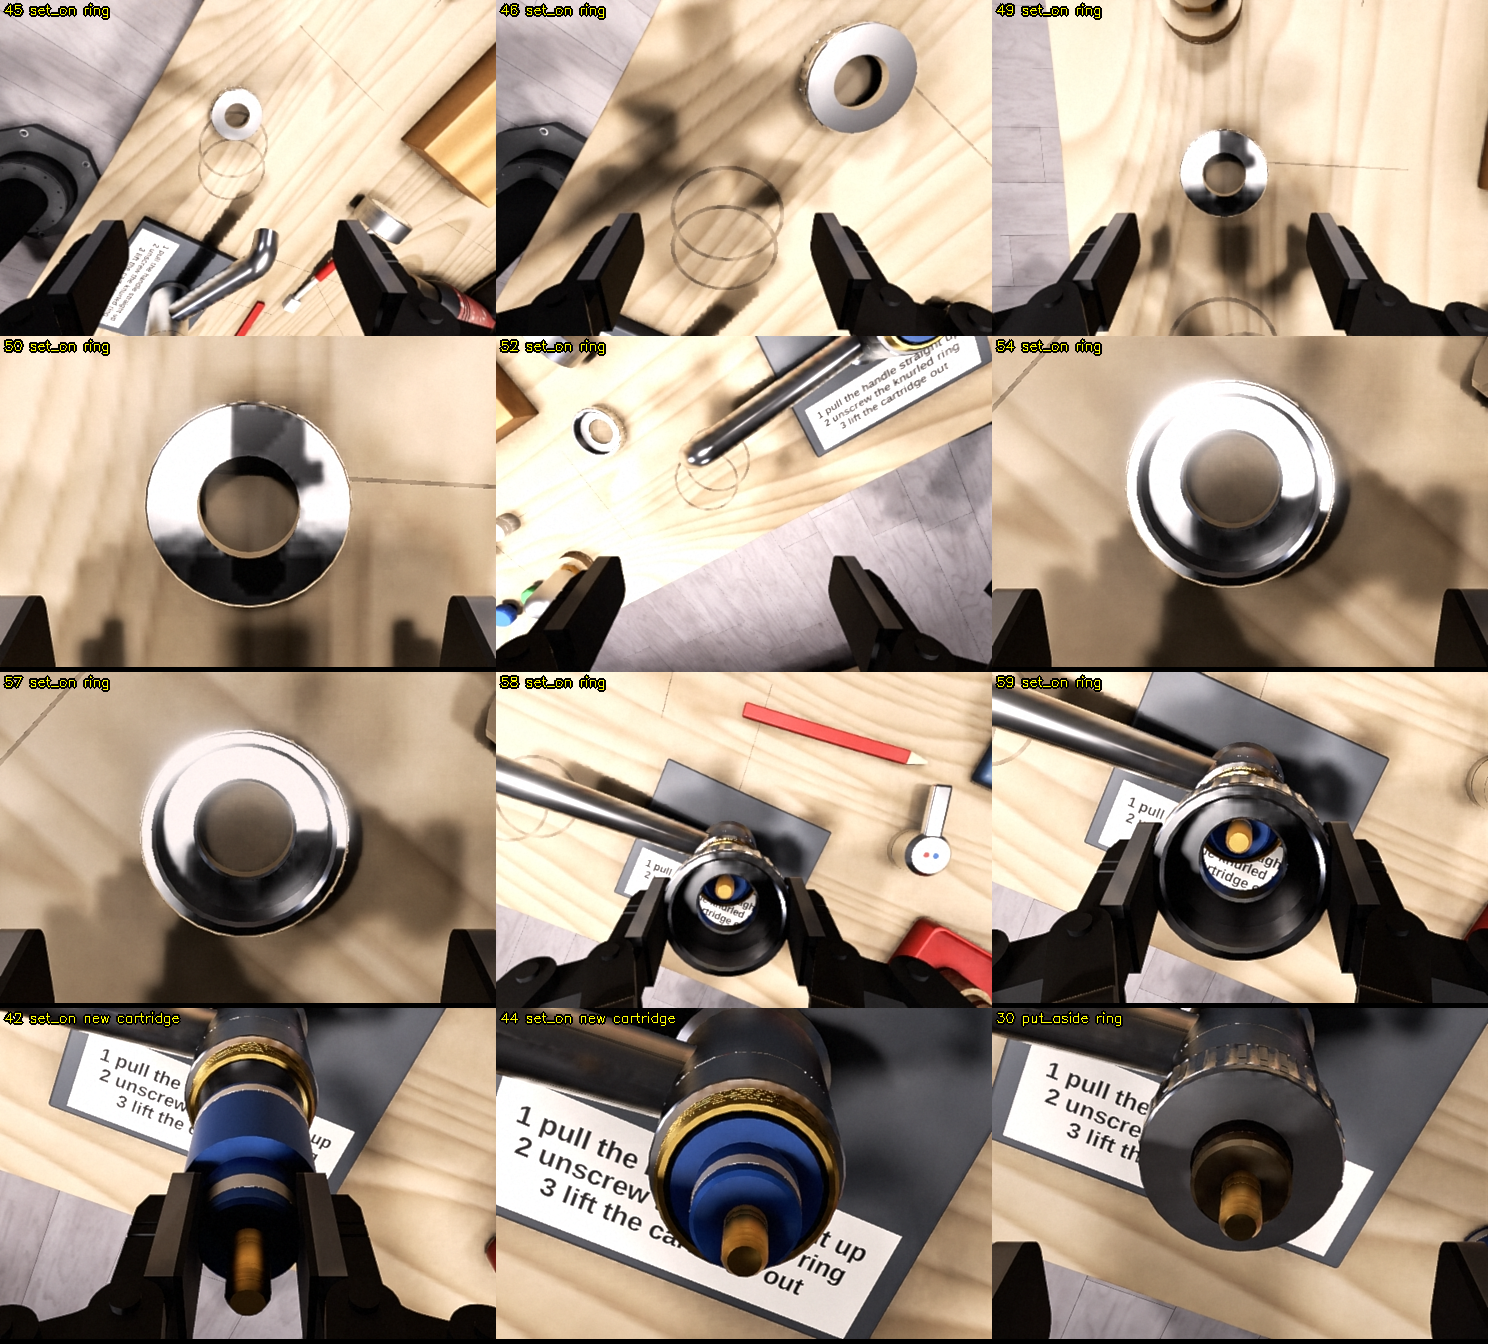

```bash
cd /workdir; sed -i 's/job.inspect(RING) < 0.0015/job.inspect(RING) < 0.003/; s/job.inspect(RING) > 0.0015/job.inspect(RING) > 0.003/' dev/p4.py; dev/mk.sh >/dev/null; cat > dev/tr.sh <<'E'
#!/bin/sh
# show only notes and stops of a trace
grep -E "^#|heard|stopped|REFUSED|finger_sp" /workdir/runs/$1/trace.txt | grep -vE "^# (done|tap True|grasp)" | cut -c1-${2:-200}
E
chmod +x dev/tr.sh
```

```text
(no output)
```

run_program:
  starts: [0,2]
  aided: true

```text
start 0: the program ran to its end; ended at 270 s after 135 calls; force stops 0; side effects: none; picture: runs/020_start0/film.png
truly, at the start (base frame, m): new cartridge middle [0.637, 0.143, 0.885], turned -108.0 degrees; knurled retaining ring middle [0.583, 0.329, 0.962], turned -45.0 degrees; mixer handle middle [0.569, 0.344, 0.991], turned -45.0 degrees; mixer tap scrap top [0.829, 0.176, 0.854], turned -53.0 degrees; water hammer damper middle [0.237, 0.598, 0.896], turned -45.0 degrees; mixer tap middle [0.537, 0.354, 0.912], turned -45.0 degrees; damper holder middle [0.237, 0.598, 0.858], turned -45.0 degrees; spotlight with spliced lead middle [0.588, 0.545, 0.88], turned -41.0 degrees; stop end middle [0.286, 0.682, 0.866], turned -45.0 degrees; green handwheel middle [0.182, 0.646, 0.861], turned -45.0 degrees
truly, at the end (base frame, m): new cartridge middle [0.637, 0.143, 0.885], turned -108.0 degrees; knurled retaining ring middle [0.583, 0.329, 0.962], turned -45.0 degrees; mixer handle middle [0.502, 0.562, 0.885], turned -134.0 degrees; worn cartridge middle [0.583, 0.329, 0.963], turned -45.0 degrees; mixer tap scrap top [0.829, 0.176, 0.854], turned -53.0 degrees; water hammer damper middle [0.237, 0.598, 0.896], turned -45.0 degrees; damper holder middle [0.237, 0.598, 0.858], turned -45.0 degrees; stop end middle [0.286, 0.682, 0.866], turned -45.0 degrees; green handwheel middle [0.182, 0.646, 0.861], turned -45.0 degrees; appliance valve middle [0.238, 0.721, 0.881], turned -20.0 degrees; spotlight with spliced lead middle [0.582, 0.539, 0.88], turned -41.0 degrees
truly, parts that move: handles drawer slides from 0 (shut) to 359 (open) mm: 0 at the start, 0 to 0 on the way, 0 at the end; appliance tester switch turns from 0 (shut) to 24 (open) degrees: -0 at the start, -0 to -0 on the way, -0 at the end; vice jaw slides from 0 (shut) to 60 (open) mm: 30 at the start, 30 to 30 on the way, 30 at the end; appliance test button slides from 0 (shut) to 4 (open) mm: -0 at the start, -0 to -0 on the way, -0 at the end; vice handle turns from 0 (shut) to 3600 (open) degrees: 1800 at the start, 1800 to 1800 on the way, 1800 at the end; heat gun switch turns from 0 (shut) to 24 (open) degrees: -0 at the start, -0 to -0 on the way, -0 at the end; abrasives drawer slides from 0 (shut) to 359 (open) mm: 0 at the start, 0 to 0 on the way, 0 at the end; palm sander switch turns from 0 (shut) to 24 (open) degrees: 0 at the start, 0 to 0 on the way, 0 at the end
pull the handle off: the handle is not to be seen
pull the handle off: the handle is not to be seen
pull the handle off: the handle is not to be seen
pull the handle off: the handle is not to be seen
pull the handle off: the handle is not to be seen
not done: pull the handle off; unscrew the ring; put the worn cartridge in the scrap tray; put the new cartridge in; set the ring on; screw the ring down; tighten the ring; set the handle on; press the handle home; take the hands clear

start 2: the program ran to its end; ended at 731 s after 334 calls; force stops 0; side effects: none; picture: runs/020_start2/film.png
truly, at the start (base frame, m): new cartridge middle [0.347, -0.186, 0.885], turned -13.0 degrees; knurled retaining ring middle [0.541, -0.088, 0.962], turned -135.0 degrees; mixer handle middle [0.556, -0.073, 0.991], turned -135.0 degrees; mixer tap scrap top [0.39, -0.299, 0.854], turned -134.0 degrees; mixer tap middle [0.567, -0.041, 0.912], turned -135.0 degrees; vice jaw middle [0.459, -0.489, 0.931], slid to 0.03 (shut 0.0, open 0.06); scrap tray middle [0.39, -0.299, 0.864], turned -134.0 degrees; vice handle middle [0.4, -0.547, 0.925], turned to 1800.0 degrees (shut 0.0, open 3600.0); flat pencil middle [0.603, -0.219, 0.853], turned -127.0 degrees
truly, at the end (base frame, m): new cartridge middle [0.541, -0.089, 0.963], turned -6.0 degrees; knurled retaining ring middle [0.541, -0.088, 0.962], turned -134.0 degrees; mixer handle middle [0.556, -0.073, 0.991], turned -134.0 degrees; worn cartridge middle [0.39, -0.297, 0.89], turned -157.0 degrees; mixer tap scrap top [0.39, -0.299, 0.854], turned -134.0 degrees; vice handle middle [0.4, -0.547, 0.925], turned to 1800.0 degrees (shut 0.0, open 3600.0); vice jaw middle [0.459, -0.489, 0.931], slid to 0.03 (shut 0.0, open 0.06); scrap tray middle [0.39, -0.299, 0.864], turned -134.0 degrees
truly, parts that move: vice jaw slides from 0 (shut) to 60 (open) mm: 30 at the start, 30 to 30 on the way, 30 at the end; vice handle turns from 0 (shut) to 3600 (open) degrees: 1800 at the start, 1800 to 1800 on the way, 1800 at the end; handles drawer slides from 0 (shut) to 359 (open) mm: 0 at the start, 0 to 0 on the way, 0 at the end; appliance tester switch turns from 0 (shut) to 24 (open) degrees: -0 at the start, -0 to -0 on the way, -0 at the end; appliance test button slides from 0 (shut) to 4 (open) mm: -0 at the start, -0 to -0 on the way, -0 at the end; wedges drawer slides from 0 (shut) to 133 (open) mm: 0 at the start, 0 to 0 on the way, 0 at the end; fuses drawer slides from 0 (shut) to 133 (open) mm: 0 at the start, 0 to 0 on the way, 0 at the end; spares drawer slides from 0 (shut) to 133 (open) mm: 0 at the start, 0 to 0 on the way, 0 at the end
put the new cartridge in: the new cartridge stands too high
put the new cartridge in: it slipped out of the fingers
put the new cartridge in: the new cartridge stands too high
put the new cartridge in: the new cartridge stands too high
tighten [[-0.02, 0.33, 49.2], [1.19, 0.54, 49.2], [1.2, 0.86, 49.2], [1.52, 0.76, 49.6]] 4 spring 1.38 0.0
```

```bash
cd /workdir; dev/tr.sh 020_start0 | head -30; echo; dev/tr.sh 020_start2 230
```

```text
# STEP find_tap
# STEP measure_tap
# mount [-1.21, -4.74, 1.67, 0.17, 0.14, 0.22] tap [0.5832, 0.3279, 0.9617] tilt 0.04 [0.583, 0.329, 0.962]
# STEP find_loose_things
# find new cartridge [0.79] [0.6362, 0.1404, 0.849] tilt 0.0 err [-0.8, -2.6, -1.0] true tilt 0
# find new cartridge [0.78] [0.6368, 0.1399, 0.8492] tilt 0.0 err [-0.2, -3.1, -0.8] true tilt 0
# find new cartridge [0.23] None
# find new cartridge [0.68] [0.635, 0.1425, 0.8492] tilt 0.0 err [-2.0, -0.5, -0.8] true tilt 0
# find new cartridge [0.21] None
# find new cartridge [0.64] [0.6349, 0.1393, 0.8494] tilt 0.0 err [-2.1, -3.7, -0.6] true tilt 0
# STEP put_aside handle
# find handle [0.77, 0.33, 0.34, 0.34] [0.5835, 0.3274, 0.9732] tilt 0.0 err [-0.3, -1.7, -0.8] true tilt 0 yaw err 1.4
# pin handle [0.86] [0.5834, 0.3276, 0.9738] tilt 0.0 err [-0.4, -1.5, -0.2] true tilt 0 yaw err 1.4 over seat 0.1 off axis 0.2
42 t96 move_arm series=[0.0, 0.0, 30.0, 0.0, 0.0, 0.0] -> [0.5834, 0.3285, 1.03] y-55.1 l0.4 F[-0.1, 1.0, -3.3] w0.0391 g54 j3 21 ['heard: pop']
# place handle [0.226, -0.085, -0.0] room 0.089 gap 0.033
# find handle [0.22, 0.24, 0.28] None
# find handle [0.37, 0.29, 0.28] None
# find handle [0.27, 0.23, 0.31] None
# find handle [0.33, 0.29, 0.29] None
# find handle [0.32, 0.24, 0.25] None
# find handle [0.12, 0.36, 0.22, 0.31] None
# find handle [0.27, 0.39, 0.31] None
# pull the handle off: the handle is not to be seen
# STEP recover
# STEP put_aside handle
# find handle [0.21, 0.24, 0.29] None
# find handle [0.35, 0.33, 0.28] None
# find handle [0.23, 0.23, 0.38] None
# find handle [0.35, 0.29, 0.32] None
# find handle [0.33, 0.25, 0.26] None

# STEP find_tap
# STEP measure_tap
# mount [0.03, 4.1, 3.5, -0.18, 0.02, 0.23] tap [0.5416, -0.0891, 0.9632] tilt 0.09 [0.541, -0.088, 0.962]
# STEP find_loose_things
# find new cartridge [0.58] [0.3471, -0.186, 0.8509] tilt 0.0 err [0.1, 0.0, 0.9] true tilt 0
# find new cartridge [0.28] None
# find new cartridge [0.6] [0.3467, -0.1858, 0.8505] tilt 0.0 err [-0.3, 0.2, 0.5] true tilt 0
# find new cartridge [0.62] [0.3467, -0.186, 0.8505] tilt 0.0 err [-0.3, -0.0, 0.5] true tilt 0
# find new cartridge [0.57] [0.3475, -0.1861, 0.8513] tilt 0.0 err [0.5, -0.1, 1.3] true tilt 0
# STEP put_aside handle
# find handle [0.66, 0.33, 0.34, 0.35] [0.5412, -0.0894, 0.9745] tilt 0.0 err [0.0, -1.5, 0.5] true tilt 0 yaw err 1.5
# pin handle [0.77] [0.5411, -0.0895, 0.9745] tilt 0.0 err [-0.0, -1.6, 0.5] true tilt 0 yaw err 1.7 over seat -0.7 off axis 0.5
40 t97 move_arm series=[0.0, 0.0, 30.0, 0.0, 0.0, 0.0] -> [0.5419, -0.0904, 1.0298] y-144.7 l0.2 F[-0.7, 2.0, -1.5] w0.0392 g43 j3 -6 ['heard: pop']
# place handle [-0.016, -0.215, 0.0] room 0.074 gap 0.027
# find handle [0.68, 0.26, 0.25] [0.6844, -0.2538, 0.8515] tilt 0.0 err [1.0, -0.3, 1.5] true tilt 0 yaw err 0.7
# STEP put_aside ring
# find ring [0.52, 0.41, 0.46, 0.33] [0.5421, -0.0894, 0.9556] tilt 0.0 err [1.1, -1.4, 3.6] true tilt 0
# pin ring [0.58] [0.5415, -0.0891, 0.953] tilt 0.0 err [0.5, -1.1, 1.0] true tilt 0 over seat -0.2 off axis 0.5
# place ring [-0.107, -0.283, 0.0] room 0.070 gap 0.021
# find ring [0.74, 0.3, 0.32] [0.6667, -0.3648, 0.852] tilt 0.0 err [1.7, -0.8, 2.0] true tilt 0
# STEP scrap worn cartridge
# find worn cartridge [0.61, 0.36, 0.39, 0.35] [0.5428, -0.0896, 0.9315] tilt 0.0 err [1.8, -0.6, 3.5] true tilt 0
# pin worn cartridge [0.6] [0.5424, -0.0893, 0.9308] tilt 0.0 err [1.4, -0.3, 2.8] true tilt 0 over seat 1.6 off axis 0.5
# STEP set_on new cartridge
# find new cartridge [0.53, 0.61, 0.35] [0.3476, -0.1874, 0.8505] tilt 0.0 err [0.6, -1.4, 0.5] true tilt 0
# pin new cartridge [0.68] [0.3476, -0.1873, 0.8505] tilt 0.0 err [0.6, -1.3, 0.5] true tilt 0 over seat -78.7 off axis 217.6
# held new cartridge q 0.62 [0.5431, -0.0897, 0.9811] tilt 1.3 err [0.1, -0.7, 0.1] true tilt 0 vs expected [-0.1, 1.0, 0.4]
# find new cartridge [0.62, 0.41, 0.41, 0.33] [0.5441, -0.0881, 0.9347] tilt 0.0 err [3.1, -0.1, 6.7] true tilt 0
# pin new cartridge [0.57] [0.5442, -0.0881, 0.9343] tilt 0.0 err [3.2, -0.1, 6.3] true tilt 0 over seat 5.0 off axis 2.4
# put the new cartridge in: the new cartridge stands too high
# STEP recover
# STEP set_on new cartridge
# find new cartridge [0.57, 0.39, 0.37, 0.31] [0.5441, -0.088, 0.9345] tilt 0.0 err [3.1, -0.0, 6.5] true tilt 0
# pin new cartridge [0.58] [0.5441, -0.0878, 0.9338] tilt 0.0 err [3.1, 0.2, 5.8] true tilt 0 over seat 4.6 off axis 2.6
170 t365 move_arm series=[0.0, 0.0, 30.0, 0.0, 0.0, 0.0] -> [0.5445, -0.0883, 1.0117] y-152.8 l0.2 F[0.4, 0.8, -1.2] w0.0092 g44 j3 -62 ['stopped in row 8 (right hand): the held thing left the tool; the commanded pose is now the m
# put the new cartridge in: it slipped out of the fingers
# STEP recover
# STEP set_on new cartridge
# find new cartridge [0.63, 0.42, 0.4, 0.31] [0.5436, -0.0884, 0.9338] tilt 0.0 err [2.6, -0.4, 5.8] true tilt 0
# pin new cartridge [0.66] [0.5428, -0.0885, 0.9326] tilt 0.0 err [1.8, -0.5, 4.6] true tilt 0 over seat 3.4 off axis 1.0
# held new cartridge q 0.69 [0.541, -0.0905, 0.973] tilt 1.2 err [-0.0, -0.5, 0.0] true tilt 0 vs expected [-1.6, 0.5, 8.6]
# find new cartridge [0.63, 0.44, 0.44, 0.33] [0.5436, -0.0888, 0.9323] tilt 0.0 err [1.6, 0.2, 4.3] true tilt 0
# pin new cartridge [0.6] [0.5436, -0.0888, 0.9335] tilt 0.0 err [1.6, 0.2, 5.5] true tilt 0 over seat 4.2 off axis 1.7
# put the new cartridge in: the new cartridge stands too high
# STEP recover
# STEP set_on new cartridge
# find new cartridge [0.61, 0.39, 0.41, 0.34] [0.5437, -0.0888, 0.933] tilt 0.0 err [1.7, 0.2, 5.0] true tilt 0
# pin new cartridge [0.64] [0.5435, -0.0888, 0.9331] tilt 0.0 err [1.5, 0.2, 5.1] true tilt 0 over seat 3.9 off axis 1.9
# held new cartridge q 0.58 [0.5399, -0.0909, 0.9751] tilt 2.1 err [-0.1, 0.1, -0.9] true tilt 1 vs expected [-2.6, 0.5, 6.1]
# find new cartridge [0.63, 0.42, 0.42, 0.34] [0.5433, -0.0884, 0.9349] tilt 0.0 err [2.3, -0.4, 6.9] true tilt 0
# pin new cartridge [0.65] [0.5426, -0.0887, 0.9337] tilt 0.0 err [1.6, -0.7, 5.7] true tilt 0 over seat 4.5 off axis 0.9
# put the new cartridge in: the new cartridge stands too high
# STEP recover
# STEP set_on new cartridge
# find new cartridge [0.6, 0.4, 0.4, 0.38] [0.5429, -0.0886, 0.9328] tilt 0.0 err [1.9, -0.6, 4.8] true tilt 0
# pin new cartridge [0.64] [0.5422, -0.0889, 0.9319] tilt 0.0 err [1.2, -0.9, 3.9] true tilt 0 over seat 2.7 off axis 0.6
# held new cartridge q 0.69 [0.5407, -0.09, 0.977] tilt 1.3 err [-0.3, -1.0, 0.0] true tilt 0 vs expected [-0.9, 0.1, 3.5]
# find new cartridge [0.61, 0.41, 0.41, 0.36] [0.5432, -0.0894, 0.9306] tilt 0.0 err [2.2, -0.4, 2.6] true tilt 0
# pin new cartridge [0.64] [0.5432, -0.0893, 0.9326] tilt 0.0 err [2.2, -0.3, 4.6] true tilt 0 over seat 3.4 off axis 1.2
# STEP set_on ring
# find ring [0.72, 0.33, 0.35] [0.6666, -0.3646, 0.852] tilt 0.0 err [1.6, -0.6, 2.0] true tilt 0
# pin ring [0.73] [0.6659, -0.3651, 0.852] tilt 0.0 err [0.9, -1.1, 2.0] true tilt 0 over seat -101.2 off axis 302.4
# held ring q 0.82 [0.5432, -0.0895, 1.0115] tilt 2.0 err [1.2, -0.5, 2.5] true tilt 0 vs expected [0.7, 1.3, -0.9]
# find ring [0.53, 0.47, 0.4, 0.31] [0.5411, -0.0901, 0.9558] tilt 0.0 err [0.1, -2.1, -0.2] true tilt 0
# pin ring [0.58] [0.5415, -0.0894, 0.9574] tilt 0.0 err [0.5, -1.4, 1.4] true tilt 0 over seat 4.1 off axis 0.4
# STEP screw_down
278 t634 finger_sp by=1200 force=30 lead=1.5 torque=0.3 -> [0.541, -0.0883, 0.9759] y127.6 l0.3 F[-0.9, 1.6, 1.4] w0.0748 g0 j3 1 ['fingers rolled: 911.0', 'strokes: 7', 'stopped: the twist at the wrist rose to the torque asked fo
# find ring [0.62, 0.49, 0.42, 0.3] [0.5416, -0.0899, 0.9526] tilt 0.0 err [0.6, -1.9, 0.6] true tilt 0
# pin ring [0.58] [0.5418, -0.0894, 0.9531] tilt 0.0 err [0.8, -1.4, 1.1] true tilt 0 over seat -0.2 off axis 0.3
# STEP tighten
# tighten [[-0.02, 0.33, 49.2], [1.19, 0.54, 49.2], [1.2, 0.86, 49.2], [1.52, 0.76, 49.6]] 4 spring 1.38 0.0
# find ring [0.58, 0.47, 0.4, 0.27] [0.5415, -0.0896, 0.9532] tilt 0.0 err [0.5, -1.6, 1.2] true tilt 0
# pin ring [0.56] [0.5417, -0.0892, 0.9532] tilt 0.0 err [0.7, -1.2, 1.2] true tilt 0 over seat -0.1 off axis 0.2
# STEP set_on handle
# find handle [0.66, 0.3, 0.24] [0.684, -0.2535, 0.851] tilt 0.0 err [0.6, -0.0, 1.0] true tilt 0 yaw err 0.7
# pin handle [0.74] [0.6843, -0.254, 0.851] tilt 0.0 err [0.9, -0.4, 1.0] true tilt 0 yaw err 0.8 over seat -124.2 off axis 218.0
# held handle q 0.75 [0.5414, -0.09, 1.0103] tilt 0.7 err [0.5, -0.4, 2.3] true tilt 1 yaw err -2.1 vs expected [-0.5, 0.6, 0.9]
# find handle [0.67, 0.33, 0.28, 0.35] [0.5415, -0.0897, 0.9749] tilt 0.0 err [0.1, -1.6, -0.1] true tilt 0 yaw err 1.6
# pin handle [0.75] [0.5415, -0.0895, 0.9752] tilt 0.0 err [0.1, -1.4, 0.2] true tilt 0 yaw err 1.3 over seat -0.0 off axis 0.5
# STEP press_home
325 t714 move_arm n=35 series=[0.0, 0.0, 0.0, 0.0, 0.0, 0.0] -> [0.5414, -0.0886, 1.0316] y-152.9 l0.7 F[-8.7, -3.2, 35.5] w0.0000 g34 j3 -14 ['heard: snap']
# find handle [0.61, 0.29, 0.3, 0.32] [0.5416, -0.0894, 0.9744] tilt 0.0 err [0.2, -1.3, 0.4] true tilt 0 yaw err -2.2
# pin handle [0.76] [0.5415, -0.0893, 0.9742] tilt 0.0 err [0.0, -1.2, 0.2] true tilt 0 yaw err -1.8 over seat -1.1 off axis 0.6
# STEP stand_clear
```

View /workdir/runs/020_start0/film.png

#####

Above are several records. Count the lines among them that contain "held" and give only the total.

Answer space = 7